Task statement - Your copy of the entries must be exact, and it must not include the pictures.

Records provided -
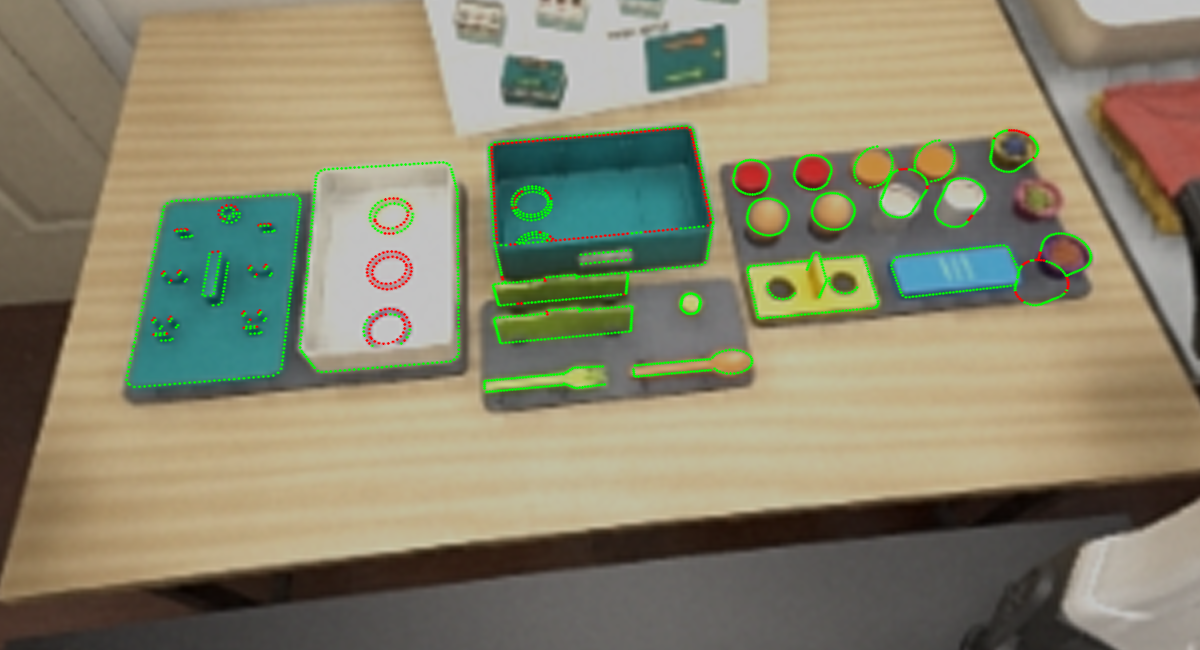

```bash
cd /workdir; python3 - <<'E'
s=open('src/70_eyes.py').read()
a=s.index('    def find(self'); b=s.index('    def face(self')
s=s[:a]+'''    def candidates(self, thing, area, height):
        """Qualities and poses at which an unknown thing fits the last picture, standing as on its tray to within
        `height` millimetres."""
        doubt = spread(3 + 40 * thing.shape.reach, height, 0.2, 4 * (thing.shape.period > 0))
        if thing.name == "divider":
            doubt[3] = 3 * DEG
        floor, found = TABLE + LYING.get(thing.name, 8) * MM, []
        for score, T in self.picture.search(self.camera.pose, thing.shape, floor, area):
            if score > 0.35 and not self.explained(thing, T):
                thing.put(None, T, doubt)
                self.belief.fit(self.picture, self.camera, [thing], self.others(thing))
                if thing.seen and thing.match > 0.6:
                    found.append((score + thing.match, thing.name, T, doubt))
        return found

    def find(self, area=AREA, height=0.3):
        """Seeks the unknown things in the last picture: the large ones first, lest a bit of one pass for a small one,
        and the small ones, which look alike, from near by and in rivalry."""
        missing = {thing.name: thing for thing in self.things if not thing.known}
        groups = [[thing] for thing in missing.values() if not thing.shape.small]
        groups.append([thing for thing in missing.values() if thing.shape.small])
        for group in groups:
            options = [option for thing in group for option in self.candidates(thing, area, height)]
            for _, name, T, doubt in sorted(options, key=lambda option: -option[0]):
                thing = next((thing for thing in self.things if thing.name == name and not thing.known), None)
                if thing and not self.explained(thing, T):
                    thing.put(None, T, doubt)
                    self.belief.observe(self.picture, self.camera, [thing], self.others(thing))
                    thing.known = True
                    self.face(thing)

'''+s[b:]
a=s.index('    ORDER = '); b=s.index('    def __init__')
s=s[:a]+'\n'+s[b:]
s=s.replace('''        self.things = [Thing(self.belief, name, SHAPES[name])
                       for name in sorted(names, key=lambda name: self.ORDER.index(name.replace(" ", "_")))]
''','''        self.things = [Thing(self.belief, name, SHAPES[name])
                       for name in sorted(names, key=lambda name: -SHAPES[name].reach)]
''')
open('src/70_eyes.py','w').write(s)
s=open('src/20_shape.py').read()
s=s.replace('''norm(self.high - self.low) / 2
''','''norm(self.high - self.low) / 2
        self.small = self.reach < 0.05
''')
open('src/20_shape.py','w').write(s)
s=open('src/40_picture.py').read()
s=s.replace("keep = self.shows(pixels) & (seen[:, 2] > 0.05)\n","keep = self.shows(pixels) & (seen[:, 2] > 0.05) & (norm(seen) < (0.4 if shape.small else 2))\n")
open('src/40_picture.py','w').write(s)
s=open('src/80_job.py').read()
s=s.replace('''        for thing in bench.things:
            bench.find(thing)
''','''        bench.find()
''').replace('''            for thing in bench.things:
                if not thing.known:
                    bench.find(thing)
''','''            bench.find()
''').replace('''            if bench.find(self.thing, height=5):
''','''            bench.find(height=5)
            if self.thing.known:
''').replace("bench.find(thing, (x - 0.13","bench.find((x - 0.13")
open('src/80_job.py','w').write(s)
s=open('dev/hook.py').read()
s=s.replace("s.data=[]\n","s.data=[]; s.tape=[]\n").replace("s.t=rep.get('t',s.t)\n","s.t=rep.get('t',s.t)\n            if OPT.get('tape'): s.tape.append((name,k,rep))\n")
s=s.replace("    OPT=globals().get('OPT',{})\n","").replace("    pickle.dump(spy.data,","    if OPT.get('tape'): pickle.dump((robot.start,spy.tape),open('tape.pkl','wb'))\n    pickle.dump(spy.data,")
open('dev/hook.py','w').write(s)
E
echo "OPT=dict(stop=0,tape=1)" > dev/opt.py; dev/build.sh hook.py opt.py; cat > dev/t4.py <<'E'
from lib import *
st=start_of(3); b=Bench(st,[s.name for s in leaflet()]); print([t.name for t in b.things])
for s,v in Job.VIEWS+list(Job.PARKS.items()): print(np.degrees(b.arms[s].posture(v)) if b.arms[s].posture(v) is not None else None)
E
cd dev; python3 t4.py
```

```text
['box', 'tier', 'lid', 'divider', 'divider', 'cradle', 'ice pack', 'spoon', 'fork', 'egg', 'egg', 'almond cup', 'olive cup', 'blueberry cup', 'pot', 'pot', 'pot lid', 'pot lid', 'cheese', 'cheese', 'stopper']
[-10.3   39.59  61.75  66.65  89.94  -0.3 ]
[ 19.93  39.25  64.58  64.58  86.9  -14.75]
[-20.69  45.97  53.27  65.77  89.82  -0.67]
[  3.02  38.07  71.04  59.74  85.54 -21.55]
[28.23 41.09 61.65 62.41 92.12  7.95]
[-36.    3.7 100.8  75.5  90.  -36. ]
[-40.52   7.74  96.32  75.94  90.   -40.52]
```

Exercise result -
```bash
cd /workdir; python3 - <<'E'
s=open('src/70_eyes.py').read()
a=s.index('    def find(self'); b=s.index('    def face(self')
s=s[:a]+'''    def candidates(self, thing, area, height):
        """Qualities and poses at which an unknown thing fits the last picture, standing as on its tray to within
        `height` millimetres."""
        doubt = spread(3 + 40 * thing.shape.reach, height, 0.2, 4 * (thing.shape.period > 0))
        if thing.name == "divider":
            doubt[3] = 3 * DEG
        floor, found = TABLE + LYING.get(thing.name, 8) * MM, []
        for score, T in self.picture.search(self.camera.pose, thing.shape, floor, area):
            if score > 0.35 and not self.explained(thing, T):
                thing.put(None, T, doubt)
                self.belief.fit(self.picture, self.camera, [thing], self.others(thing))
                if thing.seen and thing.match > 0.6:
                    found.append((score + thing.match, thing.name, T, doubt))
        return found

    def find(self, area=AREA, height=0.3):
        """Seeks the unknown things in the last picture: the large ones first, lest a bit of one pass for a small one,
        and the small ones, which look alike, from near by and in rivalry."""
        missing = {thing.name: thing for thing in self.things if not thing.known}
        groups = [[thing] for thing in missing.values() if not thing.shape.small]
        groups.append([thing for thing in missing.values() if thing.shape.small])
        for group in groups:
            options = [option for thing in group for option in self.candidates(thing, area, height)]
            for _, name, T, doubt in sorted(options, key=lambda option: -option[0]):
                thing = next((thing for thing in self.things if thing.name == name and not thing.known), None)
                if thing and not self.explained(thing, T):
                    thing.put(None, T, doubt)
                    self.belief.observe(self.picture, self.camera, [thing], self.others(thing))
                    thing.known = True
                    self.face(thing)

'''+s[b:]
a=s.index('    ORDER = '); b=s.index('    def __init__')
s=s[:a]+'\n'+s[b:]
s=s.replace('''        self.things = [Thing(self.belief, name, SHAPES[name])
                       for name in sorted(names, key=lambda name: self.ORDER.index(name.replace(" ", "_")))]
''','''        self.things = [Thing(self.belief, name, SHAPES[name])
                       for name in sorted(names, key=lambda name: -SHAPES[name].reach)]
''')
open('src/70_eyes.py','w').write(s)
s=open('src/20_shape.py').read()
s=s.replace('''norm(self.high - self.low) / 2
''','''norm(self.high - self.low) / 2
        self.small = self.reach < 0.05
''')
open('src/20_shape.py','w').write(s)
s=open('src/40_picture.py').read()
s=s.replace("keep = self.shows(pixels) & (seen[:, 2] > 0.05)\n","keep = self.shows(pixels) & (seen[:, 2] > 0.05) & (norm(seen) < (0.4 if shape.small else 2))\n")
open('src/40_picture.py','w').write(s)
s=open('src/80_job.py').read()
s=s.replace('''        for thing in bench.things:
            bench.find(thing)
''','''        bench.find()
''').replace('''            for thing in bench.things:
                if not thing.known:
                    bench.find(thing)
''','''            bench.find()
''').replace('''            if bench.find(self.thing, height=5):
''','''            bench.find(height=5)
            if self.thing.known:
''').replace("bench.find(thing, (x - 0.13","bench.find((x - 0.13")
open('src/80_job.py','w').write(s)
s=open('dev/hook.py').read()
s=s.replace("s.data=[]\n","s.data=[]; s.tape=[]\n").replace("s.t=rep.get('t',s.t)\n","s.t=rep.get('t',s.t)\n            if OPT.get('tape'): s.tape.append((name,k,rep))\n")
s=s.replace("    OPT=globals().get('OPT',{})\n","").replace("    pickle.dump(spy.data,","    if OPT.get('tape'): pickle.dump((robot.start,spy.tape),open('tape.pkl','wb'))\n    pickle.dump(spy.data,")
open('dev/hook.py','w').write(s)
E
echo "OPT=dict(stop=0,tape=1)" > dev/opt.py; dev/build.sh hook.py opt.py; cat > dev/t4.py <<'E'
from lib import *
st=start_of(3); b=Bench(st,[s.name for s in leaflet()]); print([t.name for t in b.things])
for s,v in Job.VIEWS+list(Job.PARKS.items()): print(np.degrees(b.arms[s].posture(v)) if b.arms[s].posture(v) is not None else None)
E
cd dev; python3 t4.py
```

```text
['box', 'tier', 'lid', 'divider', 'divider', 'cradle', 'ice pack', 'spoon', 'fork', 'egg', 'egg', 'almond cup', 'olive cup', 'blueberry cup', 'pot', 'pot', 'pot lid', 'pot lid', 'cheese', 'cheese', 'stopper']
[-10.3   39.59  61.75  66.65  89.94  -0.3 ]
[ 19.93  39.25  64.58  64.58  86.9  -14.75]
[-20.69  45.97  53.27  65.77  89.82  -0.67]
[  3.02  38.07  71.04  59.74  85.54 -21.55]
[28.23 41.09 61.65 62.41 92.12  7.95]
[-36.    3.7 100.8  75.5  90.  -36. ]
[-40.52   7.74  96.32  75.94  90.   -40.52]
```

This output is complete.